Because that denominator has a very simple factorization: (x-1)^6. Whereas the polynomial you actually gave for the denominator doesn't have any factors I'd be inclined to call simple, and I'll bet even money that there's no way of expressing them using any finite sequence of elementary operations and nth roots. I think you should double-check your input.

Edit: well, it's a very good thing nobody took me up on that bet - it seems I am completely wrong. See the question at http://answers.yahoo.com/question/index;_ylt=Aqz3W3s3NPcz.j__CQYxK0bsy6IX?qid=20061127003230AA2oHuA

I will give a summary here:

As mentioned, (x-1)^6 = x^6 - 6x^5 + 15x^4 - 20x^3 + 15x^2 - 6x +1. So logically (assuming that really isn't a typo), your original denominator is (x-1)^6 - 10x^3. We need to find the roots of this equation, so set:

(x-1)^6 - 10x^3 = 0
(x-1)^6 - 10√x^6 = 0
Since x=0 is not a solution, we may divide by √x^6. so:
(√x-1/√x)^6 - 10 = 0

Let t=√x-1/√x. Then this polynomial is:

t^6-10=0

The solutions of this polynomial are precisely the complex sixth roots of 10, which are:

t=√(∛(10))
t=√(∛(10)) * (1/2 + i√3/2)
t=√(∛(10)) * (-1/2 + i√3/2)
t=-√(∛(10))
t=√(∛(10)) * (-1/2 - i√3/2)
t=√(∛(10)) * (-1/2 + i√3/2)

We now set √x-1/√x equal to each of these roots in turn. In so doing, we find the possible roots of x. Let u=√x.

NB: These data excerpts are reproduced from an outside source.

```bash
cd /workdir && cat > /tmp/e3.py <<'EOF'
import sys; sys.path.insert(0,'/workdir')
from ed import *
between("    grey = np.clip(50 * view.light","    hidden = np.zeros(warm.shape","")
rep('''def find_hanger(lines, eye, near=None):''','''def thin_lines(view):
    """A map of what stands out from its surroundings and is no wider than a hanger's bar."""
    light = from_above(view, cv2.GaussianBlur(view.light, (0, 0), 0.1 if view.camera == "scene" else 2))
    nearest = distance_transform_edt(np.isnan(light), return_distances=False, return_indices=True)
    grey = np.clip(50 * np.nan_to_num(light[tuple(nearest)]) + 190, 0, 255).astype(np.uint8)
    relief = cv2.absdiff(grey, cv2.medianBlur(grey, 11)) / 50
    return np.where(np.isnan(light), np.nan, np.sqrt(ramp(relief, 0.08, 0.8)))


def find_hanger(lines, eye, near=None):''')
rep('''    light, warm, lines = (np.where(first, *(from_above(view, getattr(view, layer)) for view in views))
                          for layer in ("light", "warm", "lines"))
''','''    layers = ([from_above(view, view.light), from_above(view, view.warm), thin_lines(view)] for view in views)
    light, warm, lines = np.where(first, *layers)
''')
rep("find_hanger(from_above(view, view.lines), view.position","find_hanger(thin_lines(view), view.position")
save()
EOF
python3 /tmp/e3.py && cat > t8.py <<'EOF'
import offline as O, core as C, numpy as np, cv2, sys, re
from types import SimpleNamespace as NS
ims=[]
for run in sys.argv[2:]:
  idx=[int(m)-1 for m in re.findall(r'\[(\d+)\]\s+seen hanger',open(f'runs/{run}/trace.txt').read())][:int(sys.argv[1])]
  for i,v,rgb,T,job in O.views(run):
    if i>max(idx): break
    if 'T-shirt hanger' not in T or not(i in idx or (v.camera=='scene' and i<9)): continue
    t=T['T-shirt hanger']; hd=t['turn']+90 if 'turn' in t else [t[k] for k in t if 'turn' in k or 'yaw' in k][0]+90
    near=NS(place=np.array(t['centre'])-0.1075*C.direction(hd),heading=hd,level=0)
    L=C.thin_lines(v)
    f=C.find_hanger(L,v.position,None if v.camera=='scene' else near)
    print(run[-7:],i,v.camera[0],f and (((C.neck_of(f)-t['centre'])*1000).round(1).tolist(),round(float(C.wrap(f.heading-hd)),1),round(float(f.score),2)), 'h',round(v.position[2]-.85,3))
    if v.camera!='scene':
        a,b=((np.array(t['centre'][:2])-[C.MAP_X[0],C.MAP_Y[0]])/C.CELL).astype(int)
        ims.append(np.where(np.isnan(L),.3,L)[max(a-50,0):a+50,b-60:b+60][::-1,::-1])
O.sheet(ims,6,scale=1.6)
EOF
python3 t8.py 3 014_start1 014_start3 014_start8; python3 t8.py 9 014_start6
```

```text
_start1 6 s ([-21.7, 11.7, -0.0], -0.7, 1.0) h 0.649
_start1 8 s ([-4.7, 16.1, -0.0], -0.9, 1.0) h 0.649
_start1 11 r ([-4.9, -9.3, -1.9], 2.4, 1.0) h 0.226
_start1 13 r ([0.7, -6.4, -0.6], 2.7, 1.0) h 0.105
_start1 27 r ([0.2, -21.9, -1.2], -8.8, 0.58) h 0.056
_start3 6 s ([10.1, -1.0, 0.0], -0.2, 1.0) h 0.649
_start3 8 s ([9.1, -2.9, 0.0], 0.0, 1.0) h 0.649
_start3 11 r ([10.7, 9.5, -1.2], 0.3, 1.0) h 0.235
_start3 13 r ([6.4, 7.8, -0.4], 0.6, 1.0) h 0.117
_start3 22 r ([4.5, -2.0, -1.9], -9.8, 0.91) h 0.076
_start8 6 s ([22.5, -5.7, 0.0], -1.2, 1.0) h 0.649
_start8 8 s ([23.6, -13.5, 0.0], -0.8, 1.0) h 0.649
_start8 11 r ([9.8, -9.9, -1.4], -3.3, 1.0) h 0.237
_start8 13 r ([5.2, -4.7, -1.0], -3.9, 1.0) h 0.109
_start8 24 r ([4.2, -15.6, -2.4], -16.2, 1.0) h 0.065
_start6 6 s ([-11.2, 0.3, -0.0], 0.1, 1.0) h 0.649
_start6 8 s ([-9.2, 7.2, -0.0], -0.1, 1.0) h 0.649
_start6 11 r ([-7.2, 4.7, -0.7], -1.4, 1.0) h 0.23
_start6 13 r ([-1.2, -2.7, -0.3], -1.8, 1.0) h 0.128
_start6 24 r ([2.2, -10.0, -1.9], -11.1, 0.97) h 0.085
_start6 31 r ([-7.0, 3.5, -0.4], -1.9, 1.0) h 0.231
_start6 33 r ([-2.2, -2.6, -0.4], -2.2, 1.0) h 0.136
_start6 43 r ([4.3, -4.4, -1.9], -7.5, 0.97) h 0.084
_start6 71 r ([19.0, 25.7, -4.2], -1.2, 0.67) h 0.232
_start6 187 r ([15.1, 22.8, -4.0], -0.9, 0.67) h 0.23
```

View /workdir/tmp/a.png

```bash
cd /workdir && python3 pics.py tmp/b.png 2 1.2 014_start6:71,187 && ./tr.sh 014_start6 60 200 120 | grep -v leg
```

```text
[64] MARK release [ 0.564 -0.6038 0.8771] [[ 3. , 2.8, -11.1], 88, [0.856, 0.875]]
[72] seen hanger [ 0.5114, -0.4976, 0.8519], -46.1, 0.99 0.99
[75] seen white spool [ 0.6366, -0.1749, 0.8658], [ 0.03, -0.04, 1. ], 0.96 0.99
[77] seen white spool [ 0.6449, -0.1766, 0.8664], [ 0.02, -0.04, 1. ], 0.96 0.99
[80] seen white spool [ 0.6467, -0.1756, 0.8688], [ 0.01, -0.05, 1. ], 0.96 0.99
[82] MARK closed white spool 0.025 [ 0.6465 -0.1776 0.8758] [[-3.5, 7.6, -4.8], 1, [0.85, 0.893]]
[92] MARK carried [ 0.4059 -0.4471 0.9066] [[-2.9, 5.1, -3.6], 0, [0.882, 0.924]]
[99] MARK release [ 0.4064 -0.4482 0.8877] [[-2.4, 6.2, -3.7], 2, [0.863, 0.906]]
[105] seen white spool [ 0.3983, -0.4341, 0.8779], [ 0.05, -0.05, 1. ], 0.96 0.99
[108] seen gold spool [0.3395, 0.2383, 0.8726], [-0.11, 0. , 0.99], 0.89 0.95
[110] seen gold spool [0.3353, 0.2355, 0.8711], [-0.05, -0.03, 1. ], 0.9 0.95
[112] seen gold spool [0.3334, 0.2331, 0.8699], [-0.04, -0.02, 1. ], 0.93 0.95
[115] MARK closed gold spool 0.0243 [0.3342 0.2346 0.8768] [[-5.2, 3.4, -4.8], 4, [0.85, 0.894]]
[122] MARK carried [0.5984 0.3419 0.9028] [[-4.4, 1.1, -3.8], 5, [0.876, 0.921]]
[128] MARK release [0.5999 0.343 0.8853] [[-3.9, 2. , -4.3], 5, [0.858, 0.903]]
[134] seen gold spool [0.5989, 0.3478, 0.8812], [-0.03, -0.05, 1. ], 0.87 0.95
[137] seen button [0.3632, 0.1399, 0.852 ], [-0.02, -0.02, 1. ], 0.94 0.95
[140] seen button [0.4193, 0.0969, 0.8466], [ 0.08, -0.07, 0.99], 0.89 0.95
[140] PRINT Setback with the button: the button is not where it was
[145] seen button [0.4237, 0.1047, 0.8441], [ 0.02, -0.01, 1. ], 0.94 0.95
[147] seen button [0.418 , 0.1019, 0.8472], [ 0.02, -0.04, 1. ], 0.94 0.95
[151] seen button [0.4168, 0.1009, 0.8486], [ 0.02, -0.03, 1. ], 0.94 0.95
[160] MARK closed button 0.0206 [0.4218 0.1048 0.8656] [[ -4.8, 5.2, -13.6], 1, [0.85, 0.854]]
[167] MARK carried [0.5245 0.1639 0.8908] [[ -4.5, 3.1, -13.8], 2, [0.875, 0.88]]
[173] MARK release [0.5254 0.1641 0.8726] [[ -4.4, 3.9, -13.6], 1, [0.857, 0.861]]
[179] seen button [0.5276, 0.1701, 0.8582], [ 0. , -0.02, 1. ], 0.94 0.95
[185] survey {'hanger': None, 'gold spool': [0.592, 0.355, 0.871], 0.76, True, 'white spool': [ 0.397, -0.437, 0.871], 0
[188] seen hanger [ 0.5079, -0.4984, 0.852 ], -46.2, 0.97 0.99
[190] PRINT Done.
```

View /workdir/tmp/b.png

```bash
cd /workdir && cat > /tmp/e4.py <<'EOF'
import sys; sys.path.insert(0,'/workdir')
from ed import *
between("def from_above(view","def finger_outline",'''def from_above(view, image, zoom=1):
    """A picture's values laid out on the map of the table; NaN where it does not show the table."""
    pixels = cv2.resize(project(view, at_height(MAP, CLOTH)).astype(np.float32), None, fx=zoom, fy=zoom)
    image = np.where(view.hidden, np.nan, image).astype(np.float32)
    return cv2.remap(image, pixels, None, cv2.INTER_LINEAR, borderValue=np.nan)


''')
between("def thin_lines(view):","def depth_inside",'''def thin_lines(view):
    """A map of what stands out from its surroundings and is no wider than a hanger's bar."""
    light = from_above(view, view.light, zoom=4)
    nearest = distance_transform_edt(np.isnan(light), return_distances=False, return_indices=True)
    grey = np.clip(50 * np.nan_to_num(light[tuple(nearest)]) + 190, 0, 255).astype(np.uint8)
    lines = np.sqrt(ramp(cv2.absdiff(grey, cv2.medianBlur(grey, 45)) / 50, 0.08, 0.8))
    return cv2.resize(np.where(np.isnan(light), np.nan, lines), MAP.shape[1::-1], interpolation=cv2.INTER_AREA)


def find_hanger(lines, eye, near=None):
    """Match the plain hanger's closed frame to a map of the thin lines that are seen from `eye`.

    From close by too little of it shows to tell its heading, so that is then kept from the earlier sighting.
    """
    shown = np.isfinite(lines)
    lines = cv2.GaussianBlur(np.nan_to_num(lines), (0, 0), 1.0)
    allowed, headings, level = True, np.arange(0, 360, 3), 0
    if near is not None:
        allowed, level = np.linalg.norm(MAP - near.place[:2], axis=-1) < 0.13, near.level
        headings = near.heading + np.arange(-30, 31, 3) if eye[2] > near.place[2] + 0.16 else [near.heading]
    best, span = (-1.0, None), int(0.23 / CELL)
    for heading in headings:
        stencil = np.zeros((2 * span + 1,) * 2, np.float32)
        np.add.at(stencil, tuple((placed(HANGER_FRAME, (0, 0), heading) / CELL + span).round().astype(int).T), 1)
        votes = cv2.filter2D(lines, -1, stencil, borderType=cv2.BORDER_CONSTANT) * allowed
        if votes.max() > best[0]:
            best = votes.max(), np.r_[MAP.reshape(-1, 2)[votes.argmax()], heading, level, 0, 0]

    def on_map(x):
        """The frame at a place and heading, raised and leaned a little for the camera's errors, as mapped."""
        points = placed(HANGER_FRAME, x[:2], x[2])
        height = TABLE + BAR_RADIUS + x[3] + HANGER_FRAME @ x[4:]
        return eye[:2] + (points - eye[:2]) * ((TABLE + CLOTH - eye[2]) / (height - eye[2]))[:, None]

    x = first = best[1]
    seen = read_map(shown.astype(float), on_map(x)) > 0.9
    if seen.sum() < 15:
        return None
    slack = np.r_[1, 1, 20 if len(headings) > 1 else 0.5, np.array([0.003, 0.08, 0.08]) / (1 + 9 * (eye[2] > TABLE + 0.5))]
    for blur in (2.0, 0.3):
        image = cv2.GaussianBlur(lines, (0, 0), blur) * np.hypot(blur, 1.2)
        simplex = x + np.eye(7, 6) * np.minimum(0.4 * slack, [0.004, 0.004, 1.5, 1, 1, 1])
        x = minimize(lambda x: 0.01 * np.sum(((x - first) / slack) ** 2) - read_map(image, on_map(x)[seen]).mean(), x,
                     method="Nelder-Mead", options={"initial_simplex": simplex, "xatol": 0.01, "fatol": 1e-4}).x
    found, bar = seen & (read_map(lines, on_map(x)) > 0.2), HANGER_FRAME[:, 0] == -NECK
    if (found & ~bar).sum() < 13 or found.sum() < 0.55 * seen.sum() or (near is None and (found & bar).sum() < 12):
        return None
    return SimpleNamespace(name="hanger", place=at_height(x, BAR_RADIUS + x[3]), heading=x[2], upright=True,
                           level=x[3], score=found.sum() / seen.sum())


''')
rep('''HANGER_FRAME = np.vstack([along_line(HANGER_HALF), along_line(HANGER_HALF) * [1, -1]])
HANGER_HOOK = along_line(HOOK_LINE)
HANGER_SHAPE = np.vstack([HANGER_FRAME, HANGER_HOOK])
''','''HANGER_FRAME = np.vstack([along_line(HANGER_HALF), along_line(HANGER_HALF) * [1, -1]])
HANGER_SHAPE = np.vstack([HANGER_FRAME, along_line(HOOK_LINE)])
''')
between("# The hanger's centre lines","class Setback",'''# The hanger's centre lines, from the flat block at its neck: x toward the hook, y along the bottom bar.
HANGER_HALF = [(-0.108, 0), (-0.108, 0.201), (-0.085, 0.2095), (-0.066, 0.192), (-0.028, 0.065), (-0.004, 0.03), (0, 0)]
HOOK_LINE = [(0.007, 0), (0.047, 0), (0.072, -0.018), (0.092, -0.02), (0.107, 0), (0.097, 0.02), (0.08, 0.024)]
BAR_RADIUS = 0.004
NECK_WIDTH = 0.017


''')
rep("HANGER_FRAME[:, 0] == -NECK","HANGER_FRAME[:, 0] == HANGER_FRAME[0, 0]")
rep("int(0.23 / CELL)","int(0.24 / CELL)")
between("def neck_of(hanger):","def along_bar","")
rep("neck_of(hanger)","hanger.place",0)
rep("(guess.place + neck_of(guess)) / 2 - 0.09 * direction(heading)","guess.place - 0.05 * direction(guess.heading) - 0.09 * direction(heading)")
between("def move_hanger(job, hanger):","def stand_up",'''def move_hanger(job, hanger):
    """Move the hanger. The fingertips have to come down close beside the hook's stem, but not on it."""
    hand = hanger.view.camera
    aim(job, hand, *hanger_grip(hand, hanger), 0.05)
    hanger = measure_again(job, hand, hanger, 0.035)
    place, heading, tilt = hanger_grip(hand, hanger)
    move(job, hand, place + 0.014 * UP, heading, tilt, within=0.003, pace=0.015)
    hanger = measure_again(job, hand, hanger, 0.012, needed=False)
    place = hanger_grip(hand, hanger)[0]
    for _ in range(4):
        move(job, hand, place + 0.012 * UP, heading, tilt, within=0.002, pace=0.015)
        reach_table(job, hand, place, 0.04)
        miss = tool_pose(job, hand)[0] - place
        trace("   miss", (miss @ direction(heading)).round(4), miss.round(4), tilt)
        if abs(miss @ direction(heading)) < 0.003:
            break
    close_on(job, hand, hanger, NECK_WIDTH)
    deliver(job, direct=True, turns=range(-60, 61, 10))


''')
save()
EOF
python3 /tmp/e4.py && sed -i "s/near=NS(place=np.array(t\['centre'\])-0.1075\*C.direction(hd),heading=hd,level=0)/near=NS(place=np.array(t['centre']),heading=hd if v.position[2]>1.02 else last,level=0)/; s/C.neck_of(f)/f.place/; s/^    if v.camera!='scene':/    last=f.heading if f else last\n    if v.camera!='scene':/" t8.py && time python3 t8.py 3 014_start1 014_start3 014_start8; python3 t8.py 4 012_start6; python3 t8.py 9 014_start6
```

Then:

u-1/u=t
u²-tu-1=0
u = (t±√(t²+4))/2
x = u² = (t² ± t√(t²+4) + 2)/2

x=(∛10 ± √(∛100+4∛10) + 2)/2

x=(∛10 * (-1/2 + i√3/2) ± √(∛(10)) * (1/2 + i√3/2)√(∛10 * (-1/2 + i√3/2) + 4) + 2)/2
= (∛10 * (-1/2 + i√3/2) ± √(∛100 * (-1/2 - i√3/2) + 4∛10 * (-1/2 + i√3/2)) + 2)/2
= (∛10 * (-1/2 + i√3/2) ± √(-(∛100 + 4∛10)/2 + (4∛10 - ∛100)i√3/2) + 2)/2

x=(∛10 * (-1/2 - i√3/2) ± √(∛(10)) * (-1/2 + i√3/2)√(∛10 * (-1/2 - i√3/2) + 4) + 2)/2
= (∛10 * (-1/2 - i√3/2) ± √(∛100 * (-1/2 + i√3/2) + 4∛10 * (-1/2 - i√3/2)) + 2)/2
= (∛10 * (-1/2 - i√3/2) ± √(-(∛100 + 4∛10)/2 + (∛100 - 4∛10)i√3/2) + 2)/2

Thus the factors of the denominator are:

(x - (∛10 + √(∛100+4∛10) + 2)/2) * (x - (∛10 - √(∛100+4∛10) + 2)/2) * (x - (∛10 * (-1/2 + i√3/2) + √(-(∛100 + 4∛10)/2 + (4∛10 - ∛100)i√3/2) + 2)/2) * (x - (∛10 * (-1/2 + i√3/2) - √(-(∛100 + 4∛10)/2 + (4∛10 - ∛100)i√3/2) + 2)/2) * (x - (∛10 * (-1/2 - i√3/2) + √(-(∛100 + 4∛10)/2 + (∛100 - 4∛10)i√3/2) + 2)/2) * (x - (∛10 * (-1/2 - i√3/2) - √(-(∛100 + 4∛10)/2 + (∛100 - 4∛10)i√3/2) + 2)/2).

And yes, that is one ugly polynomial.

Answer 2

[x4+x3-7x2-13x-6] = (x+1)^2*(x+2)*(x-3)
[x6-6x5+15x4-20x3+15x2-6x+1 - 10x]
= (x-1)^6-10x
= ((x-1)^3+sqrt(10x)) * ((x-1)^3-sqrt(10x))
= go on!

Answer 3

Please provide the complete denominator.